A falsa “democracia” da internet
Porém essa facilidade dos serviços de inteligência em monitorar o que fazemos ou dizemos na internet e pelo telefone não seria possível sem a colaboração das grandes empresas de telecomunicações e de internet.
Como se sabe, quem controla a internet são as grandes empresas privadas dos Estados Unidos, como Microsoft, Yahoo, Google ou Facebook. Essas empresas possuem acordos de cooperação com o governo dos Estados Unidos, dando livre acesso aos serviços de espionagem às informações armazenadas em seus bancos de dados. “O grande interesse de atuar neste nível consiste em ter acesso a uma informação que já está estruturada e tratada”, explica StéphaneBortzmeyer, especialista em segurança informática.
Essa colaboração entre as companhias de internet e o governo norte-americano é tão estreita que Max Kelly, chefe de segurança do Facebook e encarregado de proteger as informações pessoais dos usuários da rede social contra ataques externos, deixou a empresa em 2010 e foi contratado pela NSA.
Atualmente, 80% das comunicações através da internet passam pelos Estados Unidos. Quando uma pessoa se cadastra no Google ou Facebook e assina seus termos de uso “autoriza” o armazenamento das informações no território norte-americano. A partir daí, o governo dos EUA passa a ter direito de requisitar o conteúdo dos arquivos de pessoas que considerem suspeitas. Apenas em 2007, segundo relatório da NSA, 850 bilhões de chamadas telefônicas e mais de 150 bilhões de registros de internet foram armazenados pela agência. Por dia, segundo o documento, eram adicionados de um a dois bilhões de novos registros.

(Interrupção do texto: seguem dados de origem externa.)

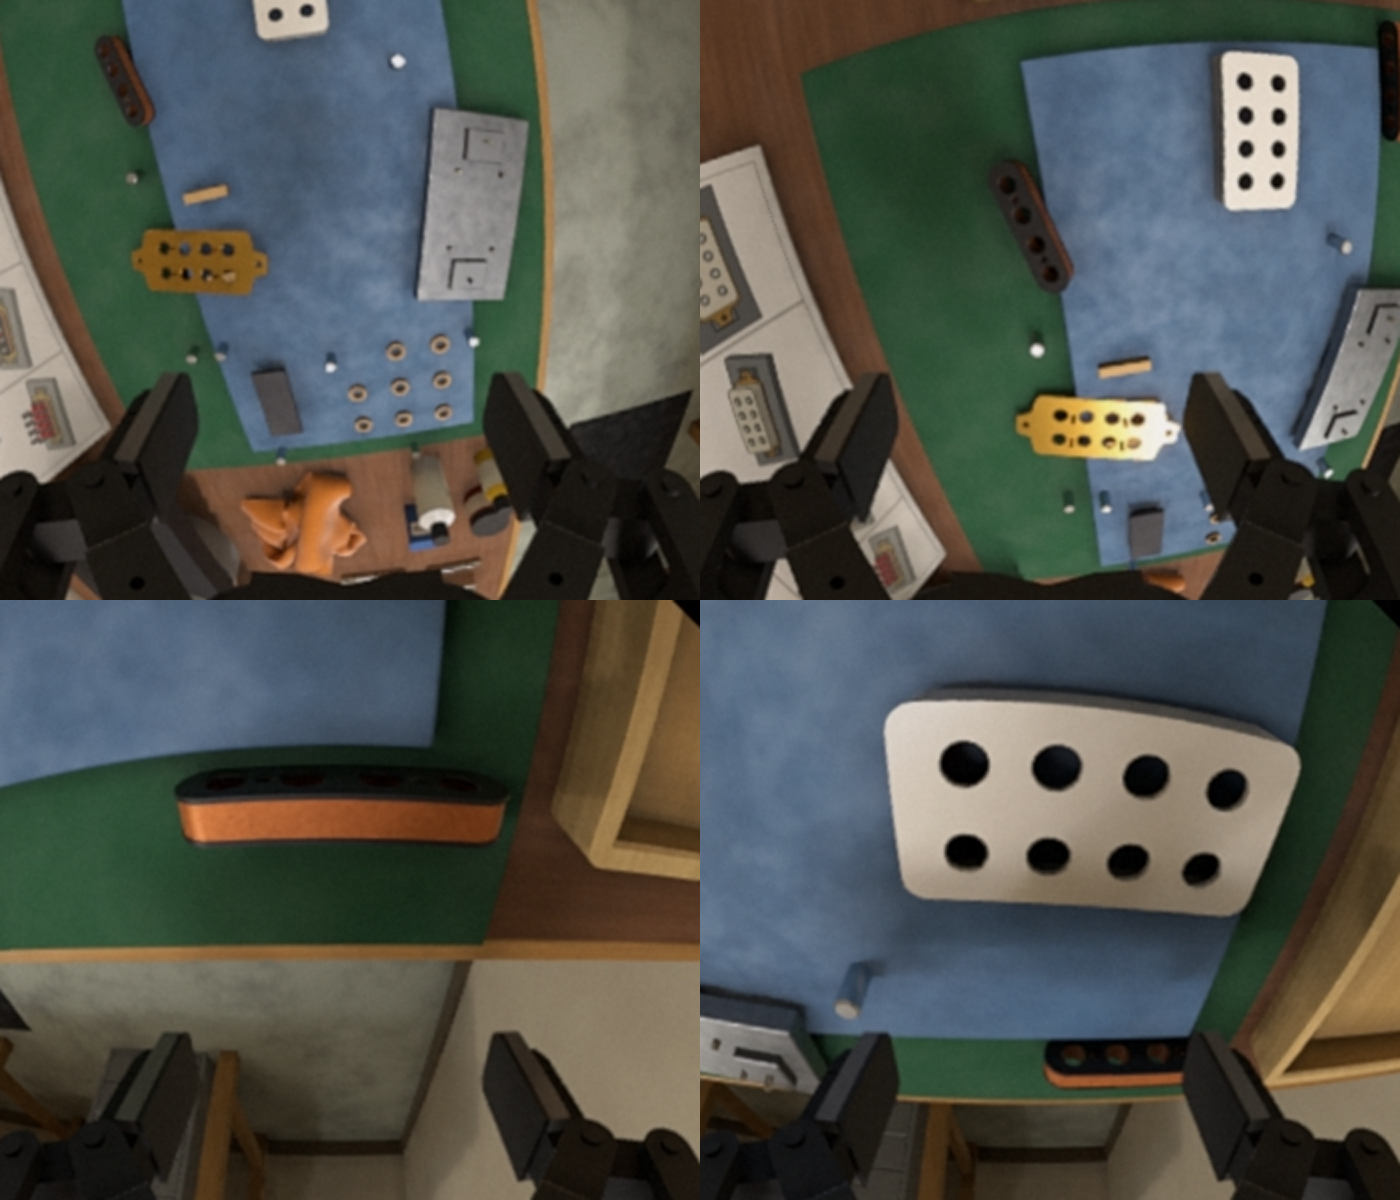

Diante da confirmação da invasão da privacidade de milhões de pessoas e do desrespeito à liberdade de expressão, o presidente dos Estados Unidos, Barack Obama, simplesmente declarou que “não dá pra ter 100% de segurança e 100% de privacidade”.
O controle que os Estados Unidos têm sobre a internet desmente a propaganda de que a rede é um “espaço democrático”, de “livre acesso” e onde “todos podem expor suas opiniões livremente”. O que há, de fato, é uma ampla ditadura. Quando alguém resolve enfrentar seus interesses é imediatamente criminalizado, como provam os casos de Bradley Manning, o soldado estadunidense acusado de ter vazado o maior número de documentos da história militar dos EUA, Julian Assange, fundador do site Wikileaks, que vive há mais de um ano refugiado na embaixada do Equador em Londres, e do próprio Edward Snowden. Nesta ditadura digital, dizer a verdade sobre como a burguesia controla, monitora, engana e domina a humanidade é um crime para o qual não há apelação.
Para os militantes e organizações populares e de esquerda que lutam pela transformação revolucionária da sociedade não pode haver dúvidas em relação aos limites da democracia burguesa e à importância de se manter sempre atentos em relação à vigilância dos órgãos de repressão do Estado.